4. The battery test extrusion platform of claim 3, wherein the first barb locking structure is formed by extending one side of the stud fixing plate downward for a distance along a vertical direction, then extending for a distance along a horizontal direction, and then extending upward for a distance along the vertical direction; the second barb locking structure is including vertical body, the both ends of vertical body extend one section distance back along the horizontal direction respectively upwards and extend one section distance downwards and form the second barb.

5. The battery test crush platform of claim 4, wherein there are two of the first barb locking structure and the second barb locking structure.

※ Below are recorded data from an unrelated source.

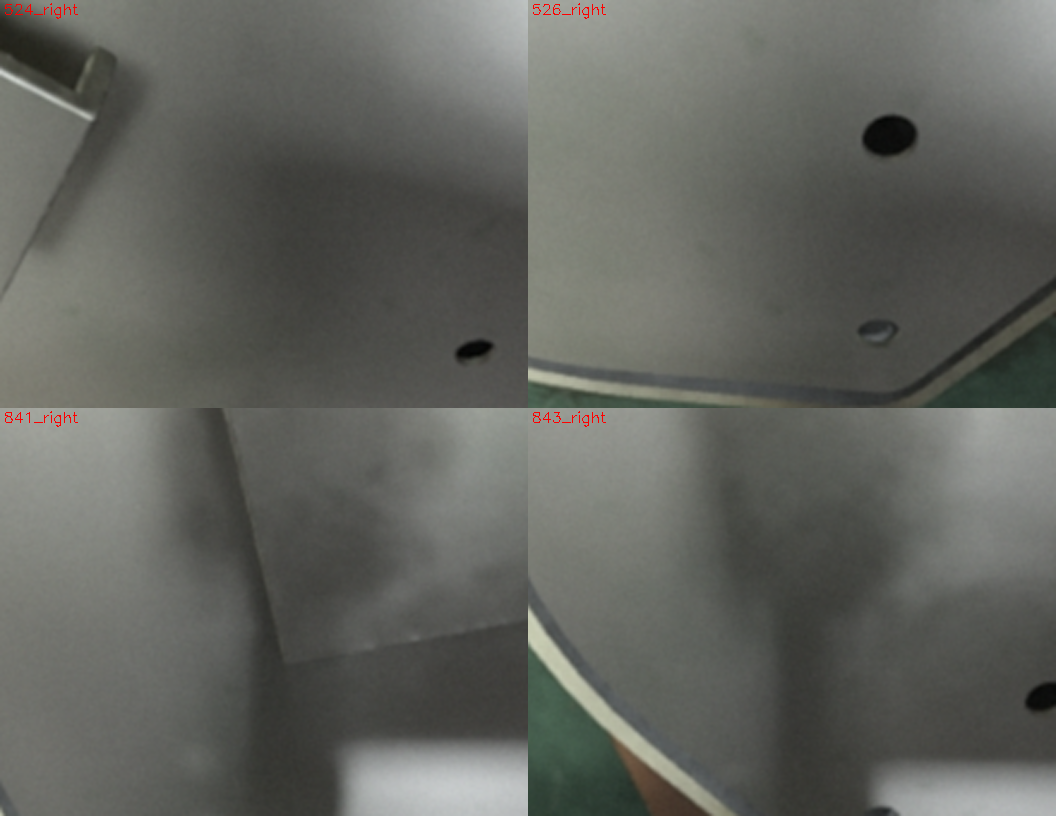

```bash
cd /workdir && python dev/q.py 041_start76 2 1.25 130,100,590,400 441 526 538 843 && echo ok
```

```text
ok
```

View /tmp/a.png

6. The battery test pressing platform according to claim 1 or 5, wherein the central force applying device is a stud and a bolt; a through hole is formed in the center of the force transmission plate, and the stud penetrates through the through hole and abuts against the middle of the stud fixing plate; the bolt is connected with the stud, and the bolt is rotated to enable the force transmission plate to move upwards or downwards; the force transmission plate moves downwards to enable the spring to be pressed and generate pressing force to press the force application plate.

7. The battery test pressing platform of claim 6, wherein the distance between the force transmission plate and the force application plate is greater than the thickness of the stud fixing plate when the spring is pressed to the minimum length.

8. The battery test crush platform of claim 6, wherein the aperture of the through-hole is larger than the diameter of the stud.

9. The battery test crush platform of claim 7 or 8, wherein four of the posts are provided.